Sussex Wildlife Trust

An Ocean Oversight                                                               December 2025

By Kerry Williams: Communications Officer – Conservation, Sussex Wildlife Trust

December has a real indoors vibe. Short days, finishing work in the dark and inconsistent weather doesn’t exactly motivate us to get out, even if we know it’s good for us. This poses a challenge for connecting with wildlife, which we know can increase people’s desire to protect the natural world. Despite many species hibernating or migrating, there is still so much to see. To throw yourself in at the deep end, I encourage you this winter to explore our beautiful Sussex coast.

That said, in reviewing my parish magazine articles of this year, I realise I’ve not included any marine species. This is awkward. If our marine team find out they’ll be livid. But also, we work hard to connect people with blue spaces, promote the value and wonder of the ocean and fight for its protection, so how could I have overlooked it?

The marine environment has long since suffered from a lack of attention in the conservation world and beyond. At the risk of sounding like I’m defending myself, in a way it’s understandable. We’re terrestrial mammals, desperately under-resourced for the aquatic. We seek warmth, dryness, a firm foundation underfoot, and can align more easily with perils of the warm-blooded – and things with a face.

Many of us value coastal connections; beach trips, swimming, travel to warmer waters. But our oceans are not a luxury. They are a lifeline. A critical feature of our ecosystem, which we and all other life on earth could not survive without. Our disconnect with the ocean environment is contributing to its demise, and we must turn it around.

There is something fascinating about the unknown of the big blue, and once you start to investigate, you realise how truly epic it is. Although much is out of sight from land, the diversity of healthy UK waters has such colour and vibrancy, from royal blue Lobsters to 90s-neon Corkwing Wrasse, and other-wordly nudibranchs.
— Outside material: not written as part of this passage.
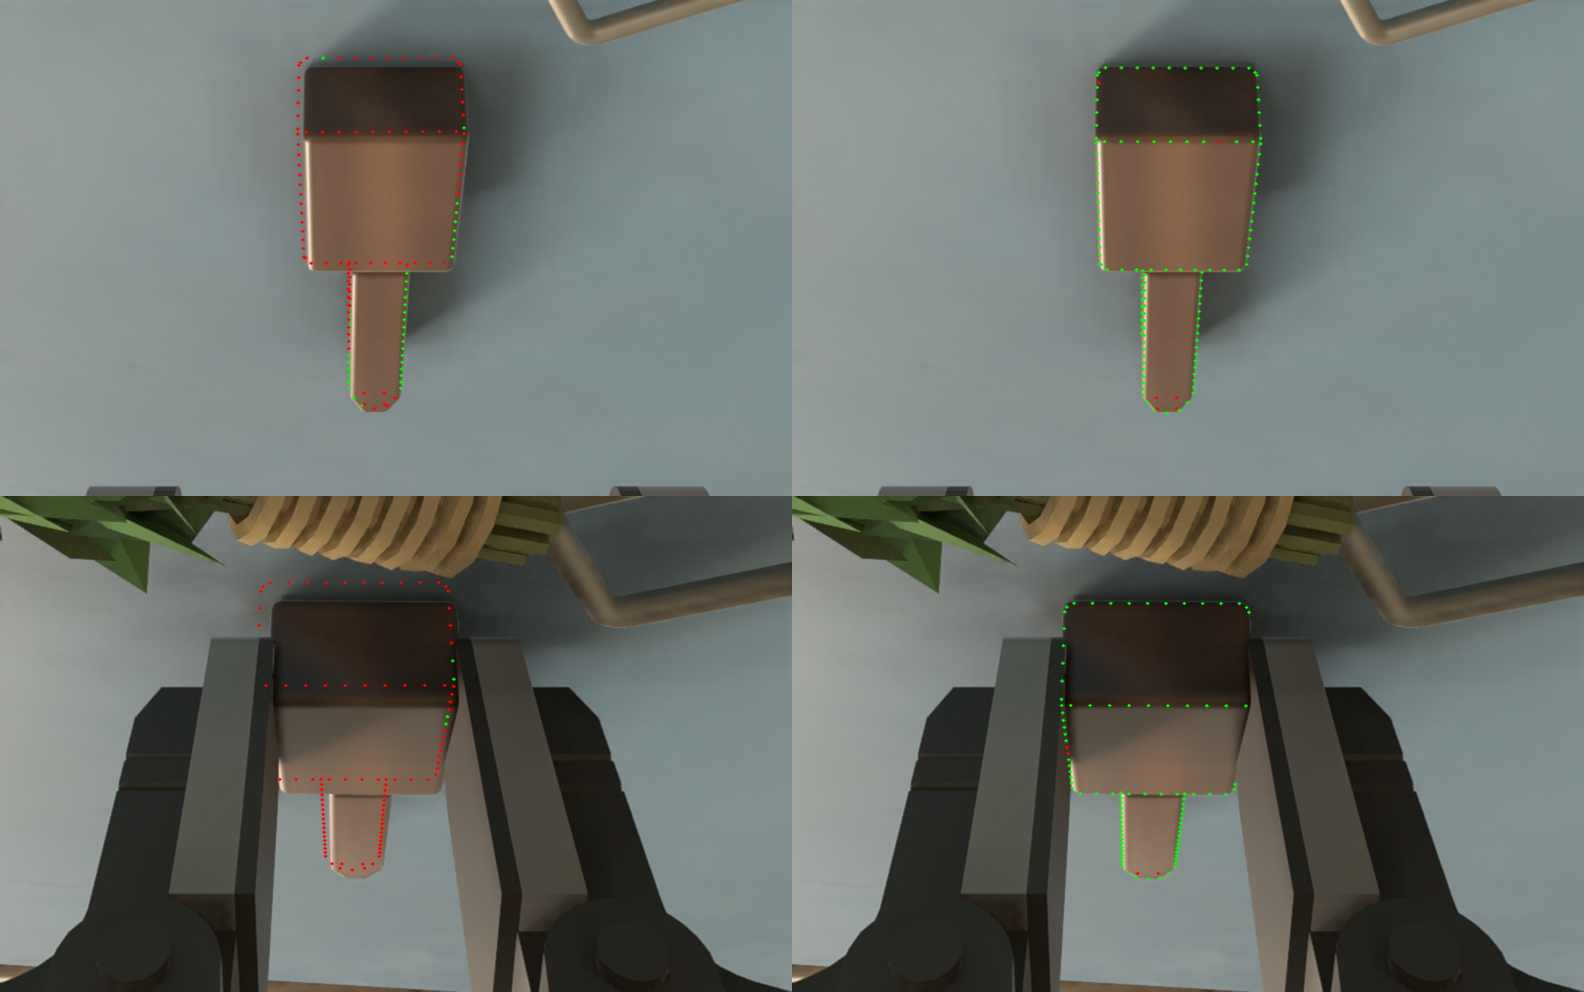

In winter it’s wild. The drama of furious waters, crashing waves and freezing sea-spray. Watching, huddled in layers, a freezing cold nose and the promise of an after winter-walk’s too-hot-yet chips. Heading to the water’s edge for stone-sprinkled sand and shell treasure discoveries. And there’s nothing like a stomp along a windswept beach to galvanise a slumped after-Christmas-dinner bunch.

So, this December, why not skip a shopping trip, dodge the odd social occasion, push that deadline. Instead, head to the sea. And I’ll submit many a marine article in 2026. Promise.